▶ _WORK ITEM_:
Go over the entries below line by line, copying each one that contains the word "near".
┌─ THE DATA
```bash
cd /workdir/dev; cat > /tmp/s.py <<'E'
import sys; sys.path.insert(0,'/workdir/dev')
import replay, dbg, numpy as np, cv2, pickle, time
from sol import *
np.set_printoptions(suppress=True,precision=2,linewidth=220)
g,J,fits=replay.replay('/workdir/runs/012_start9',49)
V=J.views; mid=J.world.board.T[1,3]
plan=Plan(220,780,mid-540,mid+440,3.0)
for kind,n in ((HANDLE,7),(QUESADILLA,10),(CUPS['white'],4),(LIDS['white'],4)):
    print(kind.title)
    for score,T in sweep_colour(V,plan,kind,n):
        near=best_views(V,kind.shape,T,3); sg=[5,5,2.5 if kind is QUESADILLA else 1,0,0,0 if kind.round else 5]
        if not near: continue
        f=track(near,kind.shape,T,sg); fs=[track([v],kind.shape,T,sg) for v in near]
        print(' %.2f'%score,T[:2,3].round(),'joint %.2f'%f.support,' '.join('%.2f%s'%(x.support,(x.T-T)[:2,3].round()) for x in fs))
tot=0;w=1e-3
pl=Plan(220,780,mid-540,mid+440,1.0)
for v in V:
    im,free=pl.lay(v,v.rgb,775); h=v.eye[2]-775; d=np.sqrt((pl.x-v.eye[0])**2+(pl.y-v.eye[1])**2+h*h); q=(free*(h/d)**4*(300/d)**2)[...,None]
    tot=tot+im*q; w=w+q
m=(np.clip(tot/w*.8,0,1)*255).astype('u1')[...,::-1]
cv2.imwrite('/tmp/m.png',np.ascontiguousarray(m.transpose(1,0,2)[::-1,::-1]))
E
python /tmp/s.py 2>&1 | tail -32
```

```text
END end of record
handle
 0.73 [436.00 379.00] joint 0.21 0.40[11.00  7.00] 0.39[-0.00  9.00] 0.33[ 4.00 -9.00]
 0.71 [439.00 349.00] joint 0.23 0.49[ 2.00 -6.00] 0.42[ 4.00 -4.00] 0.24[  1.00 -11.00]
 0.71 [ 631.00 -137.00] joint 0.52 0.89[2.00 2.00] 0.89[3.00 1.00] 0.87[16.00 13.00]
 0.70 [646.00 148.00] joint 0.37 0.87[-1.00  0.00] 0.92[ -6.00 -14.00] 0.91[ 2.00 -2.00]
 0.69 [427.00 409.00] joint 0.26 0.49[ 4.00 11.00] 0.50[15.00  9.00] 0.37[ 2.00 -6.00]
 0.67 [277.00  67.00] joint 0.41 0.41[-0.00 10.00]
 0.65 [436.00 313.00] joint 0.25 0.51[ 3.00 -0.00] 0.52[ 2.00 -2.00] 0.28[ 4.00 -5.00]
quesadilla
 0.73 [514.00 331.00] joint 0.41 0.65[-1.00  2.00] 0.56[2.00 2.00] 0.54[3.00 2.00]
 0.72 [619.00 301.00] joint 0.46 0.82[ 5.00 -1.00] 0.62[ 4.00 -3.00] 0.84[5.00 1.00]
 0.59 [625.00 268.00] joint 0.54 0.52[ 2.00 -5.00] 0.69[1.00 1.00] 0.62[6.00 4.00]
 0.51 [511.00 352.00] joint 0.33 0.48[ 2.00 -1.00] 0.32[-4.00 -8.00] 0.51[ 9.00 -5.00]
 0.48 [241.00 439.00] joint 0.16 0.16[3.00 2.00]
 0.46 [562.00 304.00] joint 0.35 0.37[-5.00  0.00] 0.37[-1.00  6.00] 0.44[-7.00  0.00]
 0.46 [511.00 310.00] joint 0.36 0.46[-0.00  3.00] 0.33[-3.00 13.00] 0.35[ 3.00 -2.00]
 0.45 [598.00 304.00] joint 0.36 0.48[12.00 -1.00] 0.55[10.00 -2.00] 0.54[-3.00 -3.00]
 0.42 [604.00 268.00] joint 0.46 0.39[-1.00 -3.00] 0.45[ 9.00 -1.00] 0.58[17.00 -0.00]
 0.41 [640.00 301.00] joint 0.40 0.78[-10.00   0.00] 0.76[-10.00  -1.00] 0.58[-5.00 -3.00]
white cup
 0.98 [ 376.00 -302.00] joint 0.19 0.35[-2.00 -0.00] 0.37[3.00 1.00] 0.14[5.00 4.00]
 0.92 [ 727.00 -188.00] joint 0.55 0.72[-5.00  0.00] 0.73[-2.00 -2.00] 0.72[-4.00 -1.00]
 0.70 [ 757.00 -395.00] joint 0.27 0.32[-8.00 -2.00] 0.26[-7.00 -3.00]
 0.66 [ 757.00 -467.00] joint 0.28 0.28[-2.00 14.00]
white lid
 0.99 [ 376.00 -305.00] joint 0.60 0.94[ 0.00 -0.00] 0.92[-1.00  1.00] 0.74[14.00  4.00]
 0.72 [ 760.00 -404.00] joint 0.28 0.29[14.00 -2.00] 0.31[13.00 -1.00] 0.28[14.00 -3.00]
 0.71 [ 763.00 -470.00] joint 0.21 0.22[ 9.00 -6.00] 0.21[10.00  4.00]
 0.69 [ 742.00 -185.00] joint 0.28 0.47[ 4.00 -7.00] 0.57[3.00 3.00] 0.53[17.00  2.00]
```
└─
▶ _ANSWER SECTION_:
        near=best_views(V,kind.shape,T,3); sg=[5,5,2.5 if kind is QUESADILLA else 1,0,0,0 if kind.round else 5]
        if not near: continue
        f=track(near,kind.shape,T,sg); fs=[track([v],kind.shape,T,sg) for v in near]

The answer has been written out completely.